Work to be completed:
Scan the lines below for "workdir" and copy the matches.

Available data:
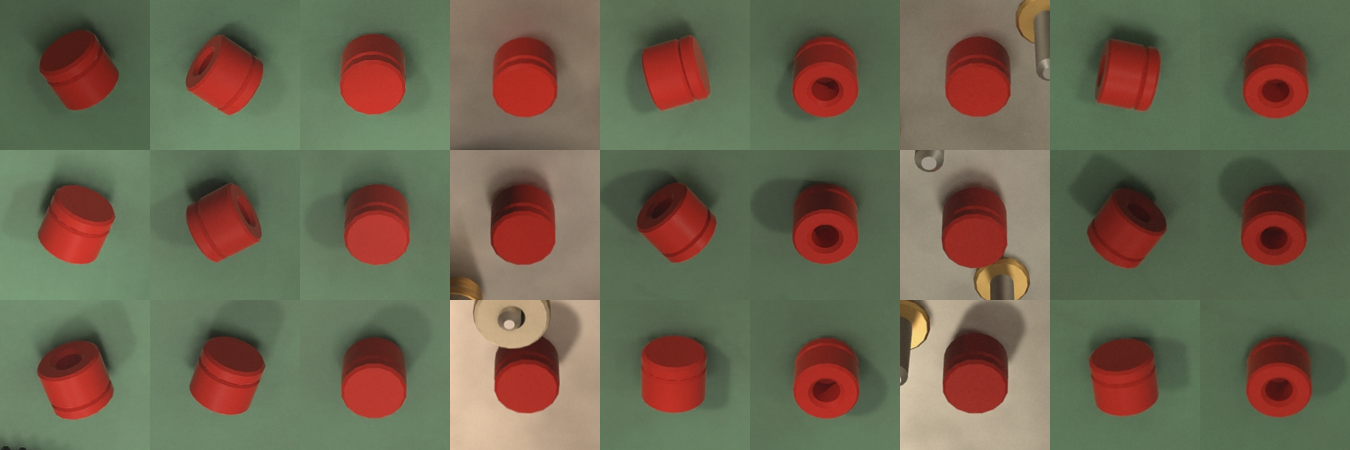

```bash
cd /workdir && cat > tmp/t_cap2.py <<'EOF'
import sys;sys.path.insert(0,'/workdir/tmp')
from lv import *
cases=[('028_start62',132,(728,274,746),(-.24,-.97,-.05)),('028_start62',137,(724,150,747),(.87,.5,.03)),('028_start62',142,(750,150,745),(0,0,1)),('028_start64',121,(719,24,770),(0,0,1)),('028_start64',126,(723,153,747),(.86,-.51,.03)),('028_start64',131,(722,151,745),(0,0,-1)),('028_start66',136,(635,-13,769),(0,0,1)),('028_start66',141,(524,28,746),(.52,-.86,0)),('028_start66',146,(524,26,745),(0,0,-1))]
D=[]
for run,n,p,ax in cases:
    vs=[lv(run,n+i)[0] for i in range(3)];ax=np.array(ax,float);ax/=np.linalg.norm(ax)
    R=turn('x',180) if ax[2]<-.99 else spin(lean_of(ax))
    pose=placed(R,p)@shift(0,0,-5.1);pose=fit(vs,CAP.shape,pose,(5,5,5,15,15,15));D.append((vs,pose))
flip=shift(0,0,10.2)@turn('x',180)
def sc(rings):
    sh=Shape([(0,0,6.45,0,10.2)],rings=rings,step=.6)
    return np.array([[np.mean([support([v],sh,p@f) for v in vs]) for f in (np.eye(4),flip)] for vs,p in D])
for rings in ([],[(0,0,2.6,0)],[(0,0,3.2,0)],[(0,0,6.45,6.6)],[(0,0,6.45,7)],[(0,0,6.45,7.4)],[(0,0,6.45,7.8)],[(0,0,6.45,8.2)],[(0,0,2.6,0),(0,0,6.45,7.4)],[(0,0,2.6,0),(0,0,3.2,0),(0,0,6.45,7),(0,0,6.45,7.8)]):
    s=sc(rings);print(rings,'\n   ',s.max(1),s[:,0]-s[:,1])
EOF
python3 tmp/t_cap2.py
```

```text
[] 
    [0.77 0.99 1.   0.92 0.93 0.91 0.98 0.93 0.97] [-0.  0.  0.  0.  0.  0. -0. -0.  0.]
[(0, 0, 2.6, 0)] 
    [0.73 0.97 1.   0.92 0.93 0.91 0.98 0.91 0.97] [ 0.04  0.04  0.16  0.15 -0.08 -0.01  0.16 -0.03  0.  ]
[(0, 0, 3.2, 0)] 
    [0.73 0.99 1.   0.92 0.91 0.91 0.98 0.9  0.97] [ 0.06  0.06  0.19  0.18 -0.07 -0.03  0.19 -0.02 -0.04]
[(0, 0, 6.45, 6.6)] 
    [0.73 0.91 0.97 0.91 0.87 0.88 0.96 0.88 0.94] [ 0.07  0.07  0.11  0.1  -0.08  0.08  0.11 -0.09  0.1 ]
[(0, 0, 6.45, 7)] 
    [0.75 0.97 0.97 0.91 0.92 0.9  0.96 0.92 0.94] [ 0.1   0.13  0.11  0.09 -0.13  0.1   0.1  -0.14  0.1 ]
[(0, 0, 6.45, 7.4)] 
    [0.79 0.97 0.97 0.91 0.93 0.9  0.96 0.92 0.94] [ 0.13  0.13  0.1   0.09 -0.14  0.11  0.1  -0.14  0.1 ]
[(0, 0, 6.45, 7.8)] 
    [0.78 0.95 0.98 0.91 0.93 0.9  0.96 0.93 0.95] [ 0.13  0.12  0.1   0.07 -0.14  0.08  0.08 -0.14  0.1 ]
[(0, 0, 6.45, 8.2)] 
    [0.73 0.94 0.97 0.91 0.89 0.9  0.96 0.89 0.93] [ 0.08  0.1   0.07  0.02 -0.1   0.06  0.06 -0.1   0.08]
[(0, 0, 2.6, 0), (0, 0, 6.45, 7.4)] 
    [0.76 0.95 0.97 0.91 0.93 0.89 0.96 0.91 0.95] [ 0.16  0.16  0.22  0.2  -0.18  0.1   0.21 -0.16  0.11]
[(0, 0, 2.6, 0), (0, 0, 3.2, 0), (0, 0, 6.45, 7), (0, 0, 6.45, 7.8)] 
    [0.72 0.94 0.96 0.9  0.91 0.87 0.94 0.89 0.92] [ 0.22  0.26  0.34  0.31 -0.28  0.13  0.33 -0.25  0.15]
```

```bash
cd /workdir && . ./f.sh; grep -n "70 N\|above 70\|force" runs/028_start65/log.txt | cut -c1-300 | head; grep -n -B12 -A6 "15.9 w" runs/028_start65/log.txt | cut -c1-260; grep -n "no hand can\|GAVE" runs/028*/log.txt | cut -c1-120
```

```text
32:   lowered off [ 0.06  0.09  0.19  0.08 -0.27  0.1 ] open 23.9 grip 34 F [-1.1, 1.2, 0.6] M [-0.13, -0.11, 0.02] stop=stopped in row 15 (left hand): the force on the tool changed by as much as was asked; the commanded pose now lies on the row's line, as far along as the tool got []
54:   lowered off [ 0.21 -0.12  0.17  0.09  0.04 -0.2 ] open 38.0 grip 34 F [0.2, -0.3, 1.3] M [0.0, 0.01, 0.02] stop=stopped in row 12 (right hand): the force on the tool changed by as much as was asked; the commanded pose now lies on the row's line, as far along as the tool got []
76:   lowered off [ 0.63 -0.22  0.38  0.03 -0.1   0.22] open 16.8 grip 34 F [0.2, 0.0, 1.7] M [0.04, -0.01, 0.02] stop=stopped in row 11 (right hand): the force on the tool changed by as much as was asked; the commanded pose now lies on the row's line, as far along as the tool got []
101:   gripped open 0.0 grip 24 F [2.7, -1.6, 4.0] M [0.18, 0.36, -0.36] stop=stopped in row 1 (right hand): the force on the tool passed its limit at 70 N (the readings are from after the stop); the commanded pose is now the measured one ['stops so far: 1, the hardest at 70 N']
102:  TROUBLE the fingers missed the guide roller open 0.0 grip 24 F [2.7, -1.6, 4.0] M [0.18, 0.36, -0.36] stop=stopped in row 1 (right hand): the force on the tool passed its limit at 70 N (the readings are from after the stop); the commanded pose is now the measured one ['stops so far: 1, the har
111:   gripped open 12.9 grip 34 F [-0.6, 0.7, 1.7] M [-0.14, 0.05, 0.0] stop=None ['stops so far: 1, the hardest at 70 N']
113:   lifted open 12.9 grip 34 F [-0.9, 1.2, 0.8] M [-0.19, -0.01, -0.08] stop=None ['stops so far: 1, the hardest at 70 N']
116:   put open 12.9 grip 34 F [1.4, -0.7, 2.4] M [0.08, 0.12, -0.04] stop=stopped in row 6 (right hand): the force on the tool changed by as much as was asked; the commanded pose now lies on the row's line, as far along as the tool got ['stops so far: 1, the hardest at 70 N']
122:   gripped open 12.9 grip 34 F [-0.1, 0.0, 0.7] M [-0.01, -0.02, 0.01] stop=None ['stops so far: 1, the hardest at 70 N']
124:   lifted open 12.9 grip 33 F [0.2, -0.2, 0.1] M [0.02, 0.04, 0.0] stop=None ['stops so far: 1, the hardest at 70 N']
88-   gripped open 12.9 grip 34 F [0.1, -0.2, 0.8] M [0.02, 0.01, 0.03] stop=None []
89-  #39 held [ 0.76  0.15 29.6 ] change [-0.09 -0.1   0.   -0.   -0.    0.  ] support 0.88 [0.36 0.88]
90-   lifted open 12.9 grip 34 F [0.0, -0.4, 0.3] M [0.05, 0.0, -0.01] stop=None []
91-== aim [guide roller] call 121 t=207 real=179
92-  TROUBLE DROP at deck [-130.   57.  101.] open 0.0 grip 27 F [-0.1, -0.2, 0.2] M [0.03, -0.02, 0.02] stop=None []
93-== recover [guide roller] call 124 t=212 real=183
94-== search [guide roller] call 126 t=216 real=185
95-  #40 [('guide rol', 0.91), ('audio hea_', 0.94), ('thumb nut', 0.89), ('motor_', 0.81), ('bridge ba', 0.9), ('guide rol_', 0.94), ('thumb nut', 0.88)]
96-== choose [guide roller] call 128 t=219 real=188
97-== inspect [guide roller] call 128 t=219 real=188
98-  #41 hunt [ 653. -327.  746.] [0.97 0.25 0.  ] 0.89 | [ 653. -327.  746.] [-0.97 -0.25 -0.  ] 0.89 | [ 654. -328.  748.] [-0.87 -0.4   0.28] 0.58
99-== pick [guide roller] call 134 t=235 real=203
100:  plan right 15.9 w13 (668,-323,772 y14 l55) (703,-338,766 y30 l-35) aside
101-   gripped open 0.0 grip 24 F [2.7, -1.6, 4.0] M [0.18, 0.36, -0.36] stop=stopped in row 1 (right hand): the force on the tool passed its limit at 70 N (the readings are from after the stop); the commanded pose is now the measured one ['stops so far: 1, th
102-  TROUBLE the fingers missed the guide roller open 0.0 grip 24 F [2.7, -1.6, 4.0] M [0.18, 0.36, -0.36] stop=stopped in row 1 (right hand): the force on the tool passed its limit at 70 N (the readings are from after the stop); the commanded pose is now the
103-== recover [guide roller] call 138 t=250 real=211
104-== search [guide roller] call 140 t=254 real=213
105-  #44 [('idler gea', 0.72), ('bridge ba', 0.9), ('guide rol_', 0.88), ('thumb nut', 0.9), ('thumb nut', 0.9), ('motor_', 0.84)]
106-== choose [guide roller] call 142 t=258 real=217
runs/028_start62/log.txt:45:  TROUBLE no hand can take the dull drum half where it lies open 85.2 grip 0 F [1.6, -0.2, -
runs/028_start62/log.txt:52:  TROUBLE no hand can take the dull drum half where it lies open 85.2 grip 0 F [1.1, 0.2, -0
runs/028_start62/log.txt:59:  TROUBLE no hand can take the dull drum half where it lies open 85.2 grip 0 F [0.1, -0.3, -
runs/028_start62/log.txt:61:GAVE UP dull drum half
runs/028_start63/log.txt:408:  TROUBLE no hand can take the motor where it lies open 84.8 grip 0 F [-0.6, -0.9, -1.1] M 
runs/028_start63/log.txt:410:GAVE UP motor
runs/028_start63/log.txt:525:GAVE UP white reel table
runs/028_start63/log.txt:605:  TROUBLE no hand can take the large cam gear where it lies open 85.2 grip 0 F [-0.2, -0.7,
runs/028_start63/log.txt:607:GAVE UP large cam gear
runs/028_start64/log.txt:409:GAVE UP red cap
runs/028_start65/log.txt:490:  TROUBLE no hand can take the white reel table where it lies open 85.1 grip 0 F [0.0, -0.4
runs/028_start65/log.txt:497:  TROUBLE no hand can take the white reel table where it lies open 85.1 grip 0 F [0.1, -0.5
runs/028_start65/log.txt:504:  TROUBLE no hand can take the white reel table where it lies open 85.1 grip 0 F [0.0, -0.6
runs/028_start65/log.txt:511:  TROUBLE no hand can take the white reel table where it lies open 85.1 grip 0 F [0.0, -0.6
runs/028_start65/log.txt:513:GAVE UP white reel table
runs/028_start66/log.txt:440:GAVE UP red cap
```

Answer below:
cd /workdir && cat > tmp/t_cap2.py <<'EOF'
import sys;sys.path.insert(0,'/workdir/tmp')
cd /workdir && . ./f.sh; grep -n "70 N\|above 70\|force" runs/028_start65/log.txt | cut -c1-300 | head; grep -n -B12 -A6 "15.9 w" runs/028_start65/log.txt | cut -c1-260; grep -n "no hand can\|GAVE" runs/028*/log.txt | cut -c1-120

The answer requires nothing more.